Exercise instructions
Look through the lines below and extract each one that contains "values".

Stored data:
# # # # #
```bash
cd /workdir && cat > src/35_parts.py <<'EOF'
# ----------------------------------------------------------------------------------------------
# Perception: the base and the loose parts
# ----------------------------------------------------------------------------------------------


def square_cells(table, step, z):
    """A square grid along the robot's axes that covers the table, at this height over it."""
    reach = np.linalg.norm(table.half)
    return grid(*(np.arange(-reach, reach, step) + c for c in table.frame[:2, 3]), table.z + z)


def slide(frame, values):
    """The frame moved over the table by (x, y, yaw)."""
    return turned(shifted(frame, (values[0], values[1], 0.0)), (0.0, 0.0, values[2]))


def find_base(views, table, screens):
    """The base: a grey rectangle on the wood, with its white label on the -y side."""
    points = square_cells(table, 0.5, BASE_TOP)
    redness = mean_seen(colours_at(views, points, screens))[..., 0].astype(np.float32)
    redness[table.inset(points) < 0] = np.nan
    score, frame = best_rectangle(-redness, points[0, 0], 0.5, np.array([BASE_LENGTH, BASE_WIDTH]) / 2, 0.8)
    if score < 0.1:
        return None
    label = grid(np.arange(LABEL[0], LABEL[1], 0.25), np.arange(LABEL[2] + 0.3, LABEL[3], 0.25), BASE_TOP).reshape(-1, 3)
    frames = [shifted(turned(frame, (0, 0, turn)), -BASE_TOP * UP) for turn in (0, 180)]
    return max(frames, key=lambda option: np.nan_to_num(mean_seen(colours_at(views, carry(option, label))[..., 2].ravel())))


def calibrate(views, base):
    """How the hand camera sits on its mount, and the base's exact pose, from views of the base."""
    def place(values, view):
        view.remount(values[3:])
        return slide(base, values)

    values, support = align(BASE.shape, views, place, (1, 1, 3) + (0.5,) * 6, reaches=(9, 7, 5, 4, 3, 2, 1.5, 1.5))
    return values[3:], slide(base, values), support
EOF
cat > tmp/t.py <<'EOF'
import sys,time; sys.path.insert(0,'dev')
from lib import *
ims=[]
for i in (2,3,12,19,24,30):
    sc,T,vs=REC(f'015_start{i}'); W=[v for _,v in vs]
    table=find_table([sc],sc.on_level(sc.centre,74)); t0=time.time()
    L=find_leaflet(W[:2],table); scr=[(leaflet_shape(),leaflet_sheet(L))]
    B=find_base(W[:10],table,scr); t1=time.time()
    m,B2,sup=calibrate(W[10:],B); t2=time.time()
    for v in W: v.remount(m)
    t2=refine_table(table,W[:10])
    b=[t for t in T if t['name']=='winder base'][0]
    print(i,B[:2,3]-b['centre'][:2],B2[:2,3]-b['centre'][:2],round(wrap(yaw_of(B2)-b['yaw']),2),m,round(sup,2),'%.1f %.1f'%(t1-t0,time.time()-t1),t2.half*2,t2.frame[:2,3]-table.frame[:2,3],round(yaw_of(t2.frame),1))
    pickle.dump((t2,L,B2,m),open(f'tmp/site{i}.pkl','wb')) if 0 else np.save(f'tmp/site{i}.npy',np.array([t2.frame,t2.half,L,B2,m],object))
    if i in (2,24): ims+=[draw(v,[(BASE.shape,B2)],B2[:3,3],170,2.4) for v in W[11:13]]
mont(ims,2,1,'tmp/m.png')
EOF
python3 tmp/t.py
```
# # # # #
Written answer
def slide(frame, values):
    return turned(shifted(frame, (values[0], values[1], 0.0)), (0.0, 0.0, values[2]))
    def place(values, view):
        view.remount(values[3:])
        return slide(base, values)
    values, support = align(BASE.shape, views, place, (1, 1, 3) + (0.5,) * 6, reaches=(9, 7, 5, 4, 3, 2, 1.5, 1.5))
    return values[3:], slide(base, values), support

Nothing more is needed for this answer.